Kozinet (2000) membedakan
komunitas virtual sebagai 5 aspek pembedanya sebagai dasar pembedanya, yaitu :
1) Boards. Berfungsi sebagai
papan bulletin elektronik (usenet atau newsgroup)
2) Rings. Yaitu sebuah web yang
berfungsi sebagai aggregator web page yang lain yang disusun secara tematik.
3) Lists. Yaitu senai surat
elektronik yang disatukan pada topic atau minat tertentu.
4) Dungeons. Yaitu sebuah
lokasi virtual bertema, dimana dimana interaksi distrukturisasi dengan
peraturan tertentu. Misalnya multu user platform seperti yang terdapat pada
permainan-permainan RPG (Role Playing Game), misalnya Final Fantasy, Counter
Strike, dan lain-lain
5) Chat rooms. Yaitu lokasi
virtual yang tidak bertema, kurang terorganisir, topiknya bisa bermacam-macam.
B. Polarisasi
dalam Internet
Internet (kependekan dari
interconnection-networking) secara harfiah ialah sistem global dari seluruh
jaringan komputer yang saling terhubung menggunakan standar Internet Protocol
Suite (TCP/IP) untuk melayani miliaran pengguna di seluruh dunia.

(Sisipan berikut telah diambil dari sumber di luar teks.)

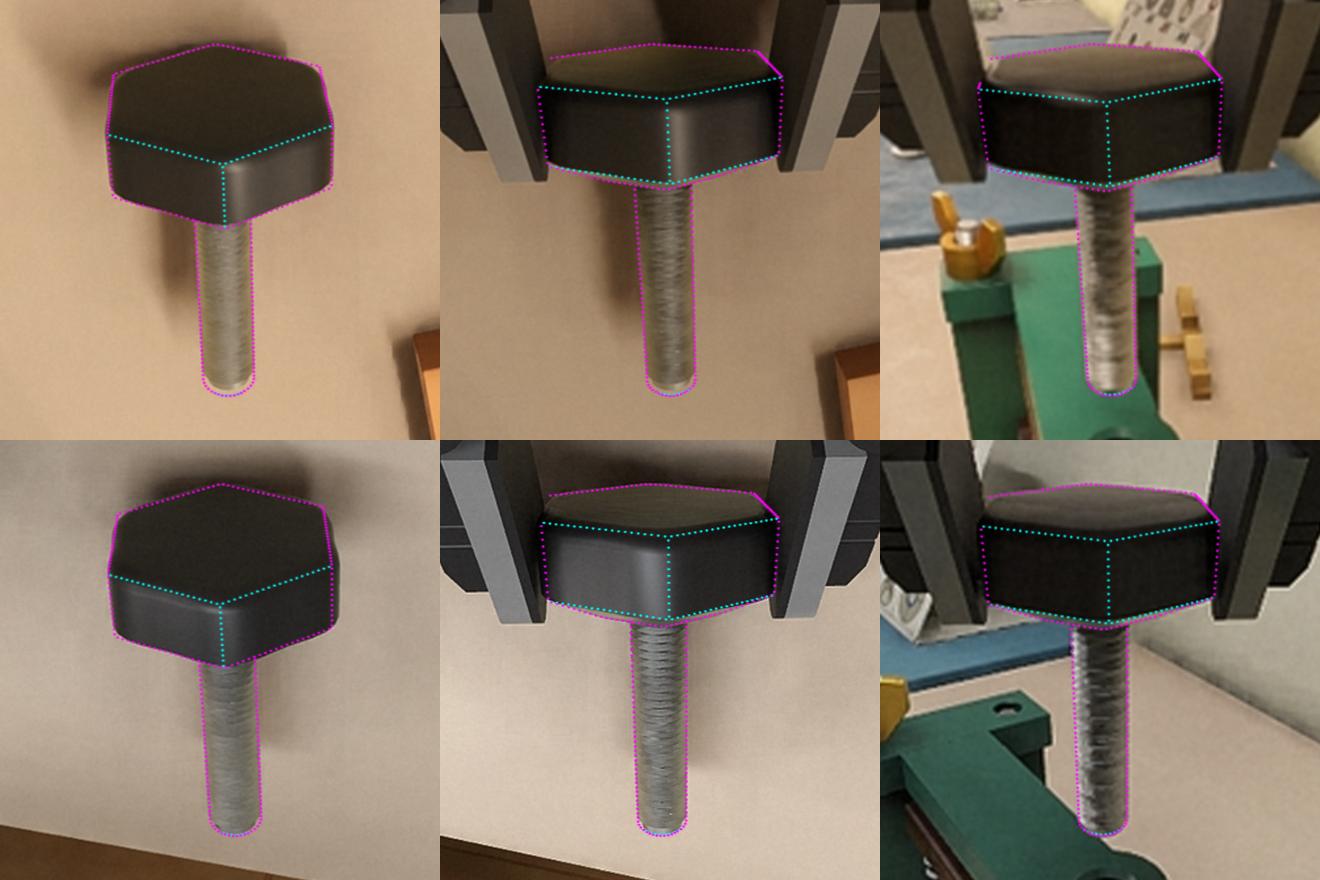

Jumlah pengguna Internet yang besar dan
semakin berkembang, telah mewujudkan budaya Internet. Internet juga mempunyai
pengaruh yang besar atas ilmu, pendapat, dan pandangan dunia terhadap suatu
hal. Dengan hanya berpandukan mesin pencari seperti Google, pengguna di seluruh
dunia mempunyai akses Internet yang mudah atas bermacam-macam informasi.
Berdasarkan perbedaan status, keadaan,
kepribadian, dan kebiasaan para pengguna internet umumnya akan terbentuk
kelompok-kelompok atau forum-forum yang memiliki tujuan masing-masing.
Pengelompokan di internet juga dapat berasal dari fasilitas internet yang
beragam seperti beragamnya layanan yang disediakan internet seperti fasilitas
jejaring sosial, fasilitas streaming, fasilitas berbagi informasi, fasilitas
unggah dan unduh, fasilitas jual beli, fasilitas cloud software, dan
sebagainya. Hal tersebut dapat kita katakan sebagai sebuah polarisasi internet,
yang daripadanya akan terbentuk kelompok-kelompok pengguna.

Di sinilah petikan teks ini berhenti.